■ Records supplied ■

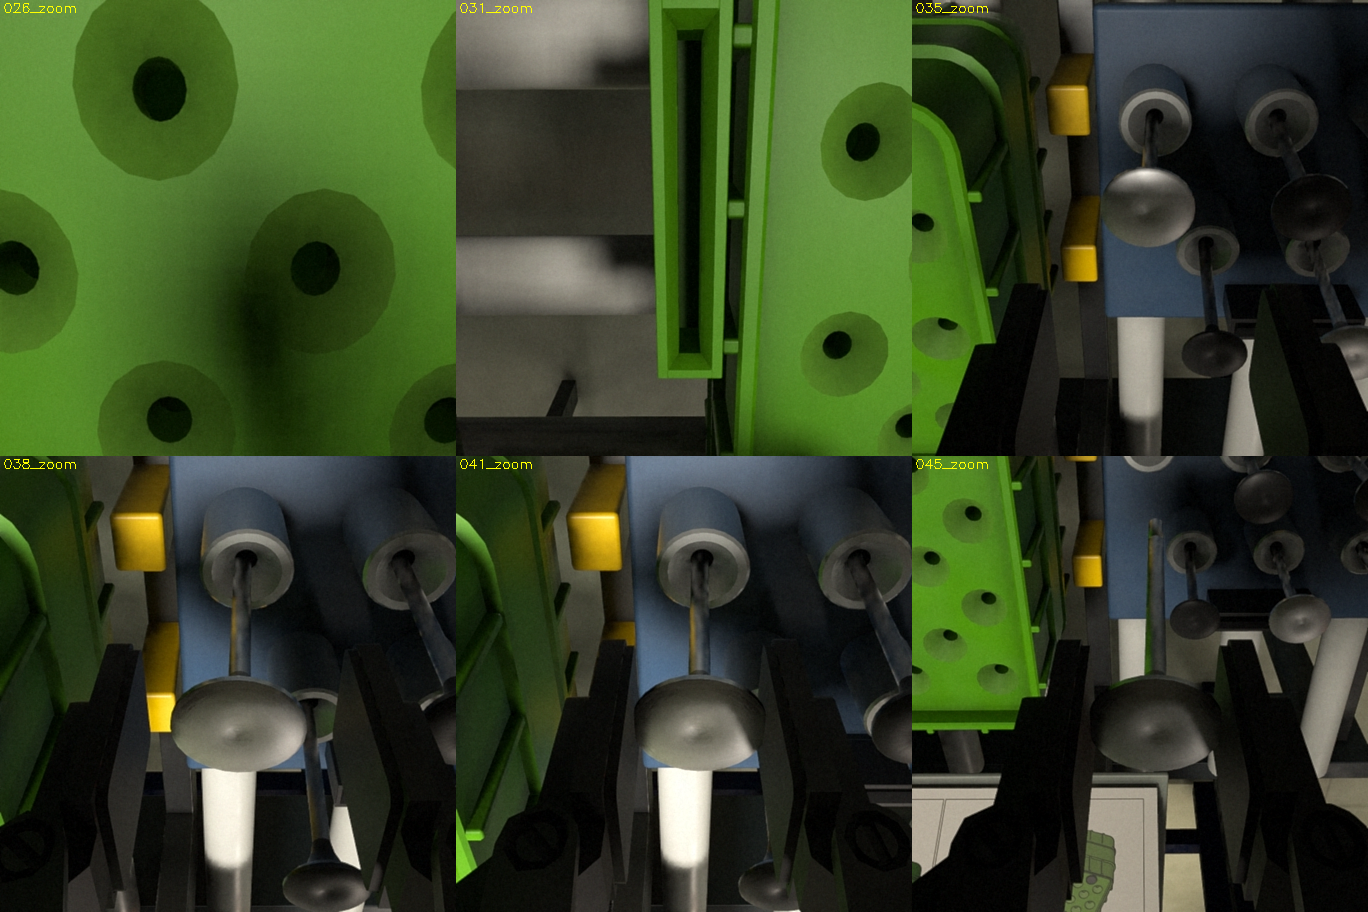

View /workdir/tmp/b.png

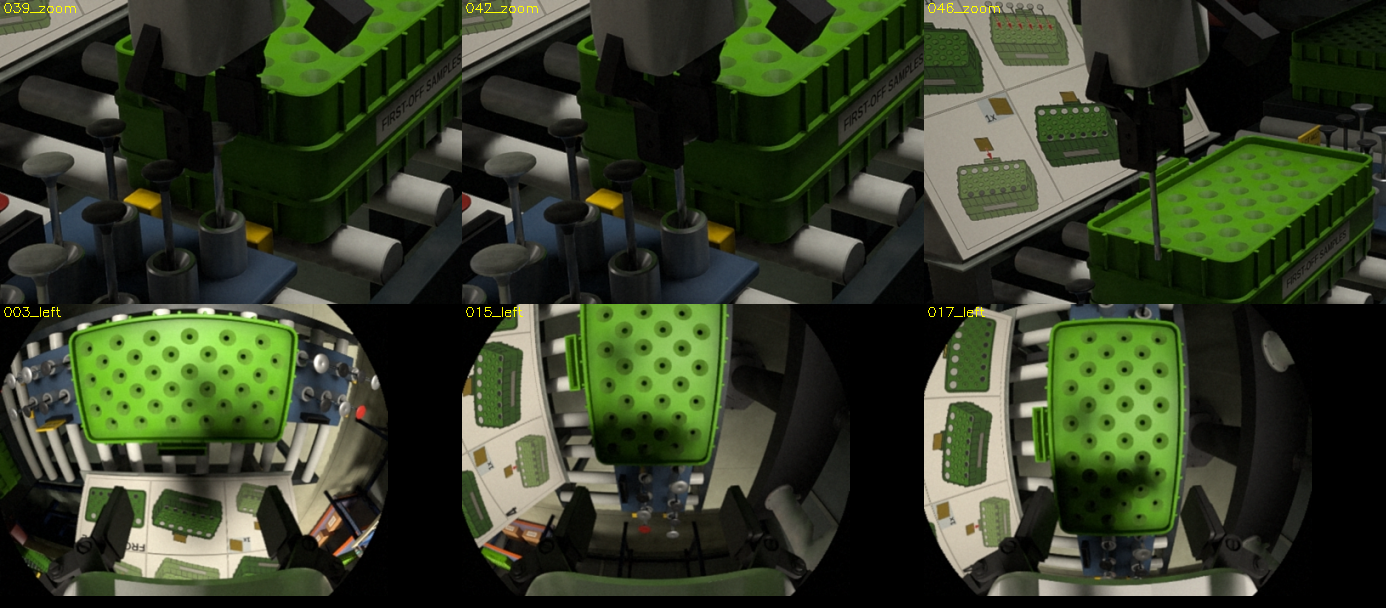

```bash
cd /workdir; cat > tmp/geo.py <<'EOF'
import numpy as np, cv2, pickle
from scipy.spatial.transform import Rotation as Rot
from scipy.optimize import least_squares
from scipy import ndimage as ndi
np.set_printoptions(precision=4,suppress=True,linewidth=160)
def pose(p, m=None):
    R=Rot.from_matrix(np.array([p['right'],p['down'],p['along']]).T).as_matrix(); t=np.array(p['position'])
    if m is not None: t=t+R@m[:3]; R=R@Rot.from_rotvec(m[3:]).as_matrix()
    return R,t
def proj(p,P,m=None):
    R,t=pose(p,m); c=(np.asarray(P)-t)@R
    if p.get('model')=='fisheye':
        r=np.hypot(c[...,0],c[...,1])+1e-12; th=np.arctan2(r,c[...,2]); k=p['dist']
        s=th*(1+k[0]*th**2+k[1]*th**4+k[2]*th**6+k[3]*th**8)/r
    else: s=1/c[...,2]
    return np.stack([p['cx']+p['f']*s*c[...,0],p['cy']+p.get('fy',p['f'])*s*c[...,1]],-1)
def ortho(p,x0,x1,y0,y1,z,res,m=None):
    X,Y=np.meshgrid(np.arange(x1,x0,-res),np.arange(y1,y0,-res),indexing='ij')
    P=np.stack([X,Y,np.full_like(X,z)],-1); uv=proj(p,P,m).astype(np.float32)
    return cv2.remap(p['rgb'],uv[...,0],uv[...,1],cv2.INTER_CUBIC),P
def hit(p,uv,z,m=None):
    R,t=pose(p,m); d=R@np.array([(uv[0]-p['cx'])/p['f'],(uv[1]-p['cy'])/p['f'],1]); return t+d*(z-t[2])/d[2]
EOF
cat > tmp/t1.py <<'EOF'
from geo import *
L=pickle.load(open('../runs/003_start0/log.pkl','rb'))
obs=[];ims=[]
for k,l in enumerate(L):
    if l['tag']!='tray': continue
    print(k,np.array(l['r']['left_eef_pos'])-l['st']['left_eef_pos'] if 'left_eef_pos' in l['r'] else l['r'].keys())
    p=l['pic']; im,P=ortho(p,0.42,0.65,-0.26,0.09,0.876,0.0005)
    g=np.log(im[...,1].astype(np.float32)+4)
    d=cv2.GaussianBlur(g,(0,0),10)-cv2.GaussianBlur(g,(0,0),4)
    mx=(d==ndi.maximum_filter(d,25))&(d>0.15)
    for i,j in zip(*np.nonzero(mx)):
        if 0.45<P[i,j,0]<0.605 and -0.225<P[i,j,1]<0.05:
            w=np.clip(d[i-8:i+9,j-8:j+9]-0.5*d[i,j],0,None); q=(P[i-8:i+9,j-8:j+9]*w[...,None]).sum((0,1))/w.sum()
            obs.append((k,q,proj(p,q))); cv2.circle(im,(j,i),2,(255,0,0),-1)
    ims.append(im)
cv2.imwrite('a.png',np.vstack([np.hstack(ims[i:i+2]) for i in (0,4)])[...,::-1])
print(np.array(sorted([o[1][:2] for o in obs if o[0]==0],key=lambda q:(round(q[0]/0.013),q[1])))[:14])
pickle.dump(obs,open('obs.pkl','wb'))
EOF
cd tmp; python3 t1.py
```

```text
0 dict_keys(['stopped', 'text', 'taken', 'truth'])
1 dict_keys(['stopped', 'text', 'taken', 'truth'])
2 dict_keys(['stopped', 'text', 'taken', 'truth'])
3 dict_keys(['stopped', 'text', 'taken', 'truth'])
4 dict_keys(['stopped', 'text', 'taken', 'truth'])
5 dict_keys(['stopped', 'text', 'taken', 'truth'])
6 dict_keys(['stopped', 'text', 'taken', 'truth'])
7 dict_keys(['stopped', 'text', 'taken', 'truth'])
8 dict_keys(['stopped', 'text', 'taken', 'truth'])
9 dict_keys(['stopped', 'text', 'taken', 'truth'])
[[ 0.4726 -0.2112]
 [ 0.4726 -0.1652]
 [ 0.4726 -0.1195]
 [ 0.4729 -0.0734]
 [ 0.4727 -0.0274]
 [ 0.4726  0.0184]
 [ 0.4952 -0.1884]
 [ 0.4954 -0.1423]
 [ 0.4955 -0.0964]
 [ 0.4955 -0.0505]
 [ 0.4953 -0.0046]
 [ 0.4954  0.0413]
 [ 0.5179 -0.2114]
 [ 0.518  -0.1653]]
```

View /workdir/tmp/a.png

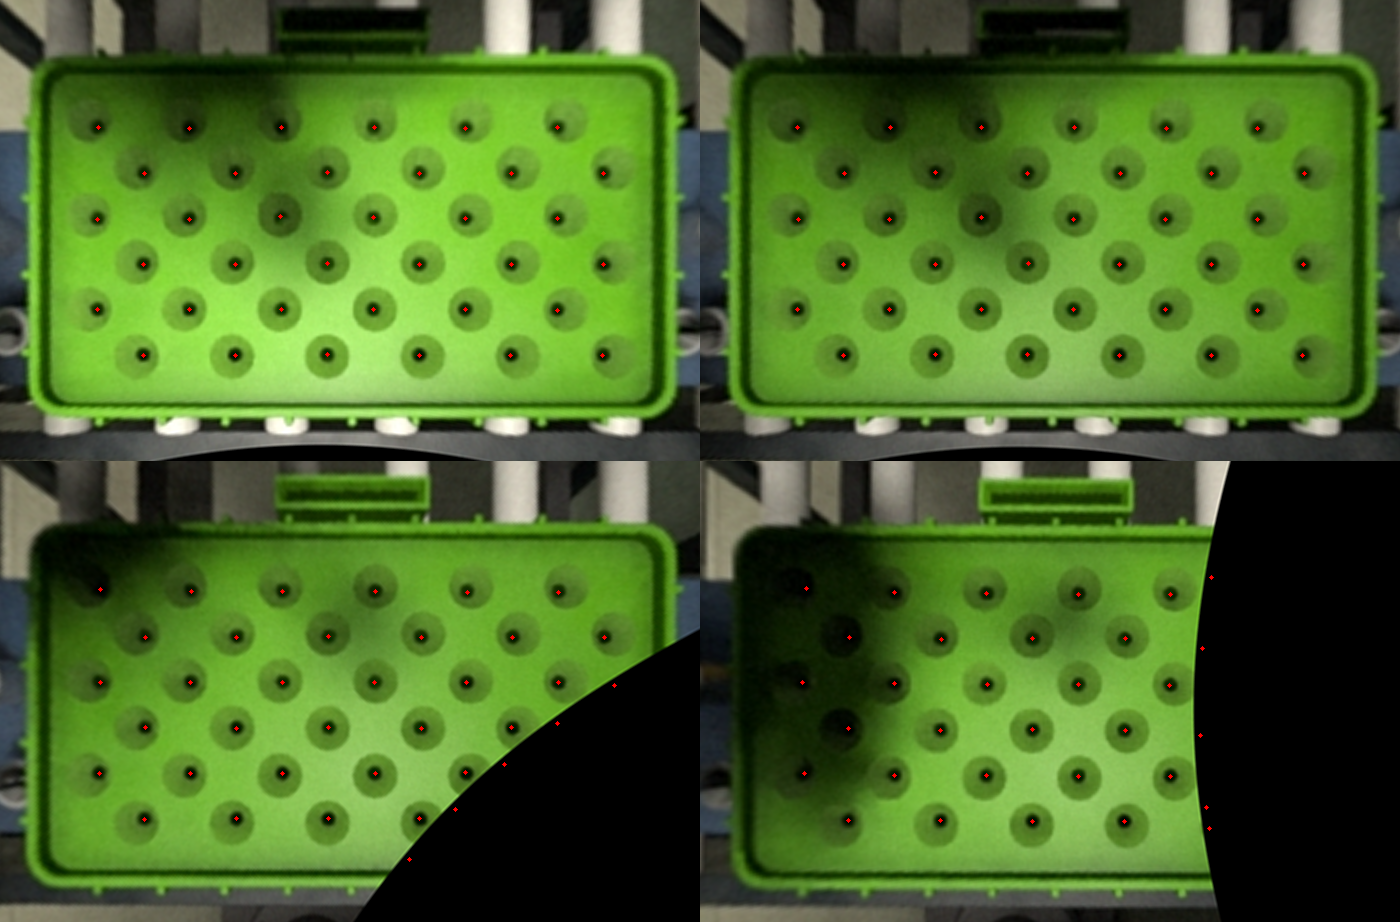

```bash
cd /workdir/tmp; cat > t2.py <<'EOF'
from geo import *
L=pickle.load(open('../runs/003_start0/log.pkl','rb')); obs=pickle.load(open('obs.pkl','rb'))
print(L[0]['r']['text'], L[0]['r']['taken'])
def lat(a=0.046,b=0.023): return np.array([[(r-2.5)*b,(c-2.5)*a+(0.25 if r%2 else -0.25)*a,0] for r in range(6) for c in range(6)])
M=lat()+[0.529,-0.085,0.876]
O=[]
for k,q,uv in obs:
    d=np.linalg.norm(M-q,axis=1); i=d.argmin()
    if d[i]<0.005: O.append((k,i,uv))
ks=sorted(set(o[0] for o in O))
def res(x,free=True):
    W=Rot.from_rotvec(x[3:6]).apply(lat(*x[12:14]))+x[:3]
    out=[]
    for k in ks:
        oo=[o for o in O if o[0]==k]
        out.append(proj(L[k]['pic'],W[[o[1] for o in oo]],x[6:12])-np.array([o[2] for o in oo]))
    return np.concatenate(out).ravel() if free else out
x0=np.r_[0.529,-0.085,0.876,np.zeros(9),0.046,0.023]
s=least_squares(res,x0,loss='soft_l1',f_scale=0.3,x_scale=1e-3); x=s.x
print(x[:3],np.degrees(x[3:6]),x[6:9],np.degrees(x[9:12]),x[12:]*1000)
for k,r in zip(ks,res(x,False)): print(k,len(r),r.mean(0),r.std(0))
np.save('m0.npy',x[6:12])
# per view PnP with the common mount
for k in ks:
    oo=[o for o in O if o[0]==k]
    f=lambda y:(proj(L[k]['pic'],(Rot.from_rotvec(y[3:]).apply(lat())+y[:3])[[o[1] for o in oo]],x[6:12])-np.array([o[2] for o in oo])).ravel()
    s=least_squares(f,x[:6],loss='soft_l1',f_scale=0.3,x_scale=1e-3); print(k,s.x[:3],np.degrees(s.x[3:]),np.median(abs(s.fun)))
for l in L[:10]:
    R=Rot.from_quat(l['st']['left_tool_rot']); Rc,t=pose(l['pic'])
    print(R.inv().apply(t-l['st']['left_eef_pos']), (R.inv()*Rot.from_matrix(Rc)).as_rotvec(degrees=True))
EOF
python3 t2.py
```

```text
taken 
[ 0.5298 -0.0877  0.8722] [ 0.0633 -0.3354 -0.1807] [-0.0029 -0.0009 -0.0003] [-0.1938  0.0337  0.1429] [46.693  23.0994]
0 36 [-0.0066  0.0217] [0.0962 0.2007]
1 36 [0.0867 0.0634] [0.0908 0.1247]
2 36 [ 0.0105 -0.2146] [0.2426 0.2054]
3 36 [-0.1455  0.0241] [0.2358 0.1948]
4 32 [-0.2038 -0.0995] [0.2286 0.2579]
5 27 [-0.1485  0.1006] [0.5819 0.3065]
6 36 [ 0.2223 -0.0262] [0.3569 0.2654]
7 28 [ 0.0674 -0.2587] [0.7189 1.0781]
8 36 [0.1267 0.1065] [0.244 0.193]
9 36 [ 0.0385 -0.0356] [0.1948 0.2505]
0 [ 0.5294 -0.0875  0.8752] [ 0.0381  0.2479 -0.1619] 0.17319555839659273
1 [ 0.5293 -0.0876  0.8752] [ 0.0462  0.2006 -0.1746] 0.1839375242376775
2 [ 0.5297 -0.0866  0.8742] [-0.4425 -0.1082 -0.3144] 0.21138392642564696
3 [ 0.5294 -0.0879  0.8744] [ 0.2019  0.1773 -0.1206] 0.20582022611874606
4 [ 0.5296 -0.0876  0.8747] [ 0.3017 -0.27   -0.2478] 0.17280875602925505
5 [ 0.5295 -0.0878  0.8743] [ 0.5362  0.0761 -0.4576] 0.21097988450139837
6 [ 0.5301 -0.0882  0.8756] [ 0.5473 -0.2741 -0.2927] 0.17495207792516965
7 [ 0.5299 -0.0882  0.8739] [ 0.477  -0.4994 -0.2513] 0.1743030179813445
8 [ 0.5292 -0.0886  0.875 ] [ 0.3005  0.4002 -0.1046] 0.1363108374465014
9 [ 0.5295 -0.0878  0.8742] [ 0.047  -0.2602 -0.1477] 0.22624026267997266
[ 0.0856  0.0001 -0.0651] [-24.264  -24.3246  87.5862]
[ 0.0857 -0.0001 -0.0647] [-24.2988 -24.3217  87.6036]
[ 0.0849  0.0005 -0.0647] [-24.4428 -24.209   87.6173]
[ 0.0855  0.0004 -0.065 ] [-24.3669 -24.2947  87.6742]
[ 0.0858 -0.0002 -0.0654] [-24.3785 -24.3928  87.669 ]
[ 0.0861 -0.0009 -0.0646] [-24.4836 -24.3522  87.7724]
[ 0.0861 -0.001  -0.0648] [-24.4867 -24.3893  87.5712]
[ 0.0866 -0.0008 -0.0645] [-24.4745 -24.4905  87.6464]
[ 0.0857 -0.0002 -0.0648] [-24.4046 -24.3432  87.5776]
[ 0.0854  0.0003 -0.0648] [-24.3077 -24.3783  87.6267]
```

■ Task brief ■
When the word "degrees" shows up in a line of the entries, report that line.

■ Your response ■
print(x[:3],np.degrees(x[3:6]),x[6:9],np.degrees(x[9:12]),x[12:]*1000)
    s=least_squares(f,x[:6],loss='soft_l1',f_scale=0.3,x_scale=1e-3); print(k,s.x[:3],np.degrees(s.x[3:]),np.median(abs(s.fun)))
    print(R.inv().apply(t-l['st']['left_eef_pos']), (R.inv()*Rot.from_matrix(Rc)).as_rotvec(degrees=True))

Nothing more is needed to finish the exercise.